Candi Buddha di Kalibukbuk adalah peninggalan pada abad antara ke 9 / 10. Pada abad itu telah berkembang ajaran Buddha di Jawa Tengah pada jaman Mataram kuno dan pada jaman raja Empu Sindok bergeser ke Jawa Timur. Empu Sindok beragama Ciwa, namun agama Buddha Tantrayana juga diberikan berkembang. Seni budaya tumbuh dengan suburnya. Empu Sindok mempunyai cicit perempuan bernama Mahendradatta pergi ke Bali, kawin dengan raja Bali yang bernama Warmadewa Udayana. Mahendradatta bergelar Gunapriyadharmapatni yang rupanya lebih berpengaruh dalam bidang kerohian daripada sang raja Udayana yang penganut Buddha Mahayana. Dari pasangan ini melahirkan Erlangga yang kemudian menjadi raja di Kediri Jawa Timur. Di Pulau Bali pada jaman Bali Kuna terdapat sekitar sembilan sekte keagamaan, yaitu Bhairawa, Pasupata, Siwa Sidanta, Waisnawa, Budha, Brahma, Resi, Sora dan Ganapatya. Terjadilah persaingan yang sangat

tajam di antara mereka. Masing-masing sekte menyatakan bahwa dewa pujaan mereka sendiri (istadewata) adalah yang paling utama sedangkan yang lain dianggap lebih rendah. Jadi, dari bidang keagamaan kondisi masyarakat Bali jaman itu terancam konflik. Walaupun tidak mengganggu jalannya pemerintahan, namun kondisi seperti itu menjadi pengamatan Sri Gunapriyadharmapatni beserta raja Udayana, sehingga perlu mendatangkan Empu Kuturan dari Jawa untuk diangkat sebagai Senapati namun beliau menolak.
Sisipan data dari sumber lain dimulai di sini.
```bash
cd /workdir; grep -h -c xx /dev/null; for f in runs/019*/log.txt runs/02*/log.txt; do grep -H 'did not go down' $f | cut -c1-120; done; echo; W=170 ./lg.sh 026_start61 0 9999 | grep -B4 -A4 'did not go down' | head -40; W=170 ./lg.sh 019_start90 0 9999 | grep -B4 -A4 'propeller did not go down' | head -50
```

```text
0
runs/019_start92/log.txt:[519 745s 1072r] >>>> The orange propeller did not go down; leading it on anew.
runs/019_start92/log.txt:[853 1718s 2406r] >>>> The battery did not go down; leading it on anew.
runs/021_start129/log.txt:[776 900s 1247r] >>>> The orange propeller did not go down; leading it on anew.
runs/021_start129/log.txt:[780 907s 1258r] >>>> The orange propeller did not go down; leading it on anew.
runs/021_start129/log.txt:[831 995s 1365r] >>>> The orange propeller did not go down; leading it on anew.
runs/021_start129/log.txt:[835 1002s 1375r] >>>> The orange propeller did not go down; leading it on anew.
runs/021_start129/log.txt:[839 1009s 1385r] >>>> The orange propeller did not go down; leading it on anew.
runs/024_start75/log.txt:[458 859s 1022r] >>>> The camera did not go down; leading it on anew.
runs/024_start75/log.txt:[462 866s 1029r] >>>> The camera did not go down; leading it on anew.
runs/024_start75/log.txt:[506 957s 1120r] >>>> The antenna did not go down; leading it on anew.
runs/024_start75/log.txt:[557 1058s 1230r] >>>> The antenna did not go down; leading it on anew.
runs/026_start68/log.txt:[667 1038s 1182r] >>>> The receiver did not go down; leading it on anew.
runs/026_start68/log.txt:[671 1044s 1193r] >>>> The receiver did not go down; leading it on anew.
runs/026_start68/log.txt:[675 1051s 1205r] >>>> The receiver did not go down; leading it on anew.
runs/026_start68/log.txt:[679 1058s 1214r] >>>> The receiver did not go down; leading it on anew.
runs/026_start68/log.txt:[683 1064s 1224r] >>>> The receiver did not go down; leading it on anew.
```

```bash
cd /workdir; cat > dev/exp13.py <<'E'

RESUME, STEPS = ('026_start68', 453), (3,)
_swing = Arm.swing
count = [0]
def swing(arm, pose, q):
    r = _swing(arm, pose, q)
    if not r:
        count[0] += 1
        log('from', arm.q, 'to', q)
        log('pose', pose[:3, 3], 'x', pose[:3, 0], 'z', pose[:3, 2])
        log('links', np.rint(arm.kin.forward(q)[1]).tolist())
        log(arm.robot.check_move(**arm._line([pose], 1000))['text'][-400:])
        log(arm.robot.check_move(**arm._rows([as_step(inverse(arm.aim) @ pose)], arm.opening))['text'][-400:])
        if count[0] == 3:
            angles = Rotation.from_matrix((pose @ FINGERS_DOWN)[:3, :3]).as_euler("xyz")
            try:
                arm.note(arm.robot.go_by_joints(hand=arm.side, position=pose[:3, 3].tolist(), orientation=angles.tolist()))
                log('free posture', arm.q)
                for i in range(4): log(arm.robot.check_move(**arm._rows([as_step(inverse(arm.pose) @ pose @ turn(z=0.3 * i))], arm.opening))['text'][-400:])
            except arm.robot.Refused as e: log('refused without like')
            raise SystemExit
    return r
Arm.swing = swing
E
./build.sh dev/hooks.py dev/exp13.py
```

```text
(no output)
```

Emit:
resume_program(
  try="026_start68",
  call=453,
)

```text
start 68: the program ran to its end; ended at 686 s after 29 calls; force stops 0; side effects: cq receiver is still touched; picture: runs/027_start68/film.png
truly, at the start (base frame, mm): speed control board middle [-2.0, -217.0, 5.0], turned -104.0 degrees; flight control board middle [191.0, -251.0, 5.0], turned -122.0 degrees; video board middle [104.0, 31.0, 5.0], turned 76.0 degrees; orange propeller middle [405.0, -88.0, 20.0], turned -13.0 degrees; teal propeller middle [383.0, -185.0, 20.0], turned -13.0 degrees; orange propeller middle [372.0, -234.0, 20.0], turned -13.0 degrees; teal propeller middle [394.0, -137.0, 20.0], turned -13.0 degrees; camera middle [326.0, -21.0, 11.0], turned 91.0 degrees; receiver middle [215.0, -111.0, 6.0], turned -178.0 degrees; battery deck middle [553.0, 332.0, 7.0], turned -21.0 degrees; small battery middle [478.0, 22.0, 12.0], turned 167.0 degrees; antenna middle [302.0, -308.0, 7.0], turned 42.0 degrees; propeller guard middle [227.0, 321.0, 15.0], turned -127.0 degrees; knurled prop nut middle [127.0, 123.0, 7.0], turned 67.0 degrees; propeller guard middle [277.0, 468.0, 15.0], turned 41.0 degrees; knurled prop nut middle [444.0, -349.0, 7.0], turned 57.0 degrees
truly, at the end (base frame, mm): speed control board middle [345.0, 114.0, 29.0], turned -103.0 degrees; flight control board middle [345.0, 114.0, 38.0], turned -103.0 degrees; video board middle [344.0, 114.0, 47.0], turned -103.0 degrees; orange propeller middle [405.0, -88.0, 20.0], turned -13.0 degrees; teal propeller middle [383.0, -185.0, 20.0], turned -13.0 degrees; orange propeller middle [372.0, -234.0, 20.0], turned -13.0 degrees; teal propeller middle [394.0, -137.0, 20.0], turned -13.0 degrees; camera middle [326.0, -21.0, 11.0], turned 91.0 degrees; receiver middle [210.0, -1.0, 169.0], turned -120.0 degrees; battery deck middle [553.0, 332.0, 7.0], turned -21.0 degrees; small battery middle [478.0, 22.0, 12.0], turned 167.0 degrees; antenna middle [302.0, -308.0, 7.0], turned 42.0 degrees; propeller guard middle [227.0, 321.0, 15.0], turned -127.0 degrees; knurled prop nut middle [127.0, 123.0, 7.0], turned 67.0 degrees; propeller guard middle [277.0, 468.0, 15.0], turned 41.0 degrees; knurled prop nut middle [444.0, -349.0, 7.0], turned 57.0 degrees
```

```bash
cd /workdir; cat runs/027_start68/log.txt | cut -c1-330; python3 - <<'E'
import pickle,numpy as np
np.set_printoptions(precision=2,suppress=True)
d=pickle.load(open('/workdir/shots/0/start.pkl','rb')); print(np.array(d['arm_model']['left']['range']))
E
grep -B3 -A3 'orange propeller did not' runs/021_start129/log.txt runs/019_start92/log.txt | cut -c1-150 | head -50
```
Tetapi Empu Kuturan kemudian berhasil menjadi Ketua Majelis "Pakira-kiran I Jro Makabehan". Empu Kuturan yang sebagai penganut ajaran Buddha sangat memperhatikan kondisi Bali pada waktu itu. Maka dipandang perlu menghimpun para Pandita asal dari Jawa. Mereka adalah Empu Kuturan, Empu Smeru, Empu Gana, Empu Gni Jaya dan Empu Beradah. Mereka datang ke Bali, kecuali Empu Beradah yang tetap berada di Jawa. Mereka membuat pertemuan besar di Pura Samuan Tiga. ".........nguni duk pamadegan Cri Gunapriyadharmapatni Udayana Warmadewa, hana pasamuan agung iwa Budha kalawan Bali Aga, ya hetunya hana desa pakraman mwang kahyangan tiga maka kraman ikang desa para desa Bali Aga". Artinya: "....dahulu kala pada saat bertahtanya Cri Gunapriyadbarmapatni dan suaminya Udayana Warmadewa, ada musyawarah besar iwa Budha dan Bali Aga itulah asal mulanya ada desa pekraman dan Kahyangan Tiga sebagai tatanan kehidupan dan masing-masing desa Bali Aga. Untuk menyatukan seluruh konsep yang berkembang dalam masingmasing sekte, maka Panca Pandita di bawah pimpinan Empu Kuturan memperkenalkan konsep Tri Murti yang sejak itu menjadi pegangan hidup masyarakat di Bali. "Ndan len kita Buddha rupa Ciwa pati urip ikang tri mandala, Sang sangkan paraning sarat ganal alit kita ala ayu kojaring aji. Upetti stitti lilaning dadi kita katramanani paramarta Sogata. Artinya: "Tidak lain Engkau Buddha yang berupa Ciwa, berkuasa menghidupmatikan sekalian makhluk penghuni tiga alam semesta dan Engkaulah yang menjadi pokok asal sekalian kehidupan besar kecil di dunia, serta yang menciptakan adanya baik dan buruk, demikian ajaran agama yang berasaskan nilai-nilai kelahiran dan kematian yang diciptakan tiada lain oleh Engkau Ciwa-Buddha". Pemahaman Ciwa-Buddha dan Tri Murti dijadikan dasar falsafah keagamaan di Bali. Konsep ini diterapkan di desa pakraman di Bali dalam

bentuk Kahyangan Tiga. Di setiap keluarga didirikan bentuk Sanggah Kemulan. Juga disebutkan Sanghyang Kamahayanikan merupakan inti ajaran Ciwa Buddha yang diterapkan dan sejak itu sampai sekarang menjadi dasar peri kehidupan beragama di Bali. Perkembangan kebudayaan bersumber dari falsafah dan ajaran Empu Kuturan.